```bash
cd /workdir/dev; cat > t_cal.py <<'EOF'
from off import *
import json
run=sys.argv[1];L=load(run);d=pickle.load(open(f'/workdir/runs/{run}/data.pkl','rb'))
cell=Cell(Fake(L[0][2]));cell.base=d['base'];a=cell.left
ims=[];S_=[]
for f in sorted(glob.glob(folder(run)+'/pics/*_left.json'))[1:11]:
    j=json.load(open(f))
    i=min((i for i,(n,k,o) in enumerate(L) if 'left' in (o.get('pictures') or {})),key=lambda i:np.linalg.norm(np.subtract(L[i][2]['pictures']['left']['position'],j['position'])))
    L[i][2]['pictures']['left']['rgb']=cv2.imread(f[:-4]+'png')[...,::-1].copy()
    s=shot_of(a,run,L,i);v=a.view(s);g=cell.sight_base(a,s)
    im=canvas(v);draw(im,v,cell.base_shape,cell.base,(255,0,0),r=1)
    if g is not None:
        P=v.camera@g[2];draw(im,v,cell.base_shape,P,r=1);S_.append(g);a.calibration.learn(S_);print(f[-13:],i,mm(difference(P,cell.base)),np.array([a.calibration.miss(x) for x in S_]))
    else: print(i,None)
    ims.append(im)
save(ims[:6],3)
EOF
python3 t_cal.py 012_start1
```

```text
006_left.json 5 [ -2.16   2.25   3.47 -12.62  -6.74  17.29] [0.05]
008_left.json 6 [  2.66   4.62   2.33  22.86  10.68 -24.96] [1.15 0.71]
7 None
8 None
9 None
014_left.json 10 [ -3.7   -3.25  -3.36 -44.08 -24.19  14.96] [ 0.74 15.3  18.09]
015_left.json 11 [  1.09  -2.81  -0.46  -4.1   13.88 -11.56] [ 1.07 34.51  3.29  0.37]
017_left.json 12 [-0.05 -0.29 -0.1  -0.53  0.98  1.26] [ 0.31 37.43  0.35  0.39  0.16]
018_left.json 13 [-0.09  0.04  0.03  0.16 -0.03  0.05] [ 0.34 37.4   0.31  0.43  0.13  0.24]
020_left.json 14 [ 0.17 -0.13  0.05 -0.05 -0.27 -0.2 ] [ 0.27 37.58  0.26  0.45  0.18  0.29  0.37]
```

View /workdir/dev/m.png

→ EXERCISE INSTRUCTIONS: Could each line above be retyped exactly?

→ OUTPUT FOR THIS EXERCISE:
```bash
cd /workdir/dev; cat > t_cal.py <<'EOF'
from off import *
import json
run=sys.argv[1];L=load(run);d=pickle.load(open(f'/workdir/runs/{run}/data.pkl','rb'))
cell=Cell(Fake(L[0][2]));cell.base=d['base'];a=cell.left
ims=[];S_=[]
for f in sorted(glob.glob(folder(run)+'/pics/*_left.json'))[1:11]:
    j=json.load(open(f))
    i=min((i for i,(n,k,o) in enumerate(L) if 'left' in (o.get('pictures') or {})),key=lambda i:np.linalg.norm(np.subtract(L[i][2]['pictures']['left']['position'],j['position'])))
    L[i][2]['pictures']['left']['rgb']=cv2.imread(f[:-4]+'png')[...,::-1].copy()
    s=shot_of(a,run,L,i);v=a.view(s);g=cell.sight_base(a,s)
    im=canvas(v);draw(im,v,cell.base_shape,cell.base,(255,0,0),r=1)
    if g is not None:
        P=v.camera@g[2];draw(im,v,cell.base_shape,P,r=1);S_.append(g);a.calibration.learn(S_);print(f[-13:],i,mm(difference(P,cell.base)),np.array([a.calibration.miss(x) for x in S_]))
    else: print(i,None)
    ims.append(im)
save(ims[:6],3)
EOF
python3 t_cal.py 012_start1
```

```text
006_left.json 5 [ -2.16   2.25   3.47 -12.62  -6.74  17.29] [0.05]
008_left.json 6 [  2.66   4.62   2.33  22.86  10.68 -24.96] [1.15 0.71]
7 None
8 None
9 None
014_left.json 10 [ -3.7   -3.25  -3.36 -44.08 -24.19  14.96] [ 0.74 15.3  18.09]
015_left.json 11 [  1.09  -2.81  -0.46  -4.1   13.88 -11.56] [ 1.07 34.51  3.29  0.37]
017_left.json 12 [-0.05 -0.29 -0.1  -0.53  0.98  1.26] [ 0.31 37.43  0.35  0.39  0.16]
018_left.json 13 [-0.09  0.04  0.03  0.16 -0.03  0.05] [ 0.34 37.4   0.31  0.43  0.13  0.24]
020_left.json 14 [ 0.17 -0.13  0.05 -0.05 -0.27 -0.2 ] [ 0.27 37.58  0.26  0.45  0.18  0.29  0.37]
```

View /workdir/dev/m.png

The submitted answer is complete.